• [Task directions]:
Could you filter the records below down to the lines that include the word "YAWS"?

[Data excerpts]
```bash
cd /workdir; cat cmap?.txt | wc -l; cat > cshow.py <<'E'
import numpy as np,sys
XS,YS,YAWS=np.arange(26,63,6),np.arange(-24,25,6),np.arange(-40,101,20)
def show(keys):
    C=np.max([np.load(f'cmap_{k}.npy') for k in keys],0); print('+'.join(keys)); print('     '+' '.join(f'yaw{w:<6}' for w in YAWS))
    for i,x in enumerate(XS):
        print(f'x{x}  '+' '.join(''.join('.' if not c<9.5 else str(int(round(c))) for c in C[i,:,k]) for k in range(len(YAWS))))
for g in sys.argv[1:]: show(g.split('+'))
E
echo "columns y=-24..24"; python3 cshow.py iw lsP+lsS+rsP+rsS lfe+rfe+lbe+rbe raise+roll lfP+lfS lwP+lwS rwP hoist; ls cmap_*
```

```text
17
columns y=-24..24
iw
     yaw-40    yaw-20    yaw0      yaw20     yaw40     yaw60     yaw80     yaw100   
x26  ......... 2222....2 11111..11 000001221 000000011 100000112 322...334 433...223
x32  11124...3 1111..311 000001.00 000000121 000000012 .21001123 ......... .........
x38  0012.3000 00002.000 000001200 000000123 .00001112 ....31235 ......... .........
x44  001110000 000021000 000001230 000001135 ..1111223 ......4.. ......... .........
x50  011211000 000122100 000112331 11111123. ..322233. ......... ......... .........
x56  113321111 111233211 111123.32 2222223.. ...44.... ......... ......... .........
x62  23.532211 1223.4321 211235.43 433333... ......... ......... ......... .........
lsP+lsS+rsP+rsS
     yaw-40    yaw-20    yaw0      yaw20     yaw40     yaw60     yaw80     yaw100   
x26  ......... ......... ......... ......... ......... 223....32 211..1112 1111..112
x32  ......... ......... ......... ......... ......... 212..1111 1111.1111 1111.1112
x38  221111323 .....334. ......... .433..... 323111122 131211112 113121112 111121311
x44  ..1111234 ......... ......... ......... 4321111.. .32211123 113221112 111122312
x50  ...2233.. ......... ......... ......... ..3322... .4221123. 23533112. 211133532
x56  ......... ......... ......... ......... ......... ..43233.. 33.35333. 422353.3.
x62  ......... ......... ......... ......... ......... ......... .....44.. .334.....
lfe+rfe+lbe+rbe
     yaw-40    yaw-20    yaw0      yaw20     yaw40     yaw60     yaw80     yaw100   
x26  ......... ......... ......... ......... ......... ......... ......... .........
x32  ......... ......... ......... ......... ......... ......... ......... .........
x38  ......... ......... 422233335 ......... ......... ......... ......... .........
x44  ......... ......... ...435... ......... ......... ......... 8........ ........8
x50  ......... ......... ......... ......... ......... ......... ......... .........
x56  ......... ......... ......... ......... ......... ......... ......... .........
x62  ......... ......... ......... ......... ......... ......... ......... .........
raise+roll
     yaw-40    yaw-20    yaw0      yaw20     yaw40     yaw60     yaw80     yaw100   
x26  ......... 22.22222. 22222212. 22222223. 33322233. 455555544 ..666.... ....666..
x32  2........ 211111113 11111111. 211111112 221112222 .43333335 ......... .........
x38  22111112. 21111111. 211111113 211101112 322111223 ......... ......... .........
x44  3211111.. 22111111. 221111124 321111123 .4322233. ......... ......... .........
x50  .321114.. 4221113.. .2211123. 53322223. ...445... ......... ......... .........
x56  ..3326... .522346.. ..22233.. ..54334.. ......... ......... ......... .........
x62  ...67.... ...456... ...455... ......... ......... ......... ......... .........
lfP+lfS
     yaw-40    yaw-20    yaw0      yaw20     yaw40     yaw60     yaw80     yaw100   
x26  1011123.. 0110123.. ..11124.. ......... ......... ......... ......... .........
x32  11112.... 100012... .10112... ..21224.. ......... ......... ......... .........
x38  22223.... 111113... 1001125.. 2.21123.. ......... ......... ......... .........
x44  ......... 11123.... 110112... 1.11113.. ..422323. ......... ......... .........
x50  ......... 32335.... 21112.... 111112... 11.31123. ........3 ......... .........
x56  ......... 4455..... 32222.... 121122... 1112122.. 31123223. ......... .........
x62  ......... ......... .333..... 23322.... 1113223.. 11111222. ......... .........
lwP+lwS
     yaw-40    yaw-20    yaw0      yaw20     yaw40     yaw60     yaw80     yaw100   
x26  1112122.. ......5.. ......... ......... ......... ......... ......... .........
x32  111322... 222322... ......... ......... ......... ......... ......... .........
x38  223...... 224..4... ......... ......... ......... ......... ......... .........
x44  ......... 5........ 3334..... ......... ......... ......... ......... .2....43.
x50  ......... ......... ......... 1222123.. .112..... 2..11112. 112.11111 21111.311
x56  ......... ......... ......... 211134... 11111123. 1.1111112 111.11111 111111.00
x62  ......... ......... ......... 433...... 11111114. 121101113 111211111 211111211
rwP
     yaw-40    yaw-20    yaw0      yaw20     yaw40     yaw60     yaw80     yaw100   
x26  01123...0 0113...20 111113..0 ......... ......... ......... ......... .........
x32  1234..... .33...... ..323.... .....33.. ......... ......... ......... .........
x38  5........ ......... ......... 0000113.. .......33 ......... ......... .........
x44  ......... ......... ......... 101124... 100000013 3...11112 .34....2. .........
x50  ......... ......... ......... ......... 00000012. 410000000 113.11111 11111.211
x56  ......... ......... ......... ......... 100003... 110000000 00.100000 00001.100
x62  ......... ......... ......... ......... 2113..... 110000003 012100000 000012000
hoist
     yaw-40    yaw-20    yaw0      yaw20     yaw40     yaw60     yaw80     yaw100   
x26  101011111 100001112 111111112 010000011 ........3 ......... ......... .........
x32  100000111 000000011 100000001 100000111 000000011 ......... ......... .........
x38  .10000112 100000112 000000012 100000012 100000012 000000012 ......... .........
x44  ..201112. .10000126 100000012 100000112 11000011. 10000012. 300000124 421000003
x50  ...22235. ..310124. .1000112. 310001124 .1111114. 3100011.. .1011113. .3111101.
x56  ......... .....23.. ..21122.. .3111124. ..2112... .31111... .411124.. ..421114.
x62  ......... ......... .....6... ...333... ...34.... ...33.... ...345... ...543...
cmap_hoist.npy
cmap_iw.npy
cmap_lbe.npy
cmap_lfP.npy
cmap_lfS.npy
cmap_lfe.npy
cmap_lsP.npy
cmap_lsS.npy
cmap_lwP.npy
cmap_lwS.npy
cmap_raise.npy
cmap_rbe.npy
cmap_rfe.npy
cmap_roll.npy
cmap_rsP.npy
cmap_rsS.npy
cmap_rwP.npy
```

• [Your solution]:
XS,YS,YAWS=np.arange(26,63,6),np.arange(-24,25,6),np.arange(-40,101,20)
    C=np.max([np.load(f'cmap_{k}.npy') for k in keys],0); print('+'.join(keys)); print('     '+' '.join(f'yaw{w:<6}' for w in YAWS))
        print(f'x{x}  '+' '.join(''.join('.' if not c<9.5 else str(int(round(c))) for c in C[i,:,k]) for k in range(len(YAWS))))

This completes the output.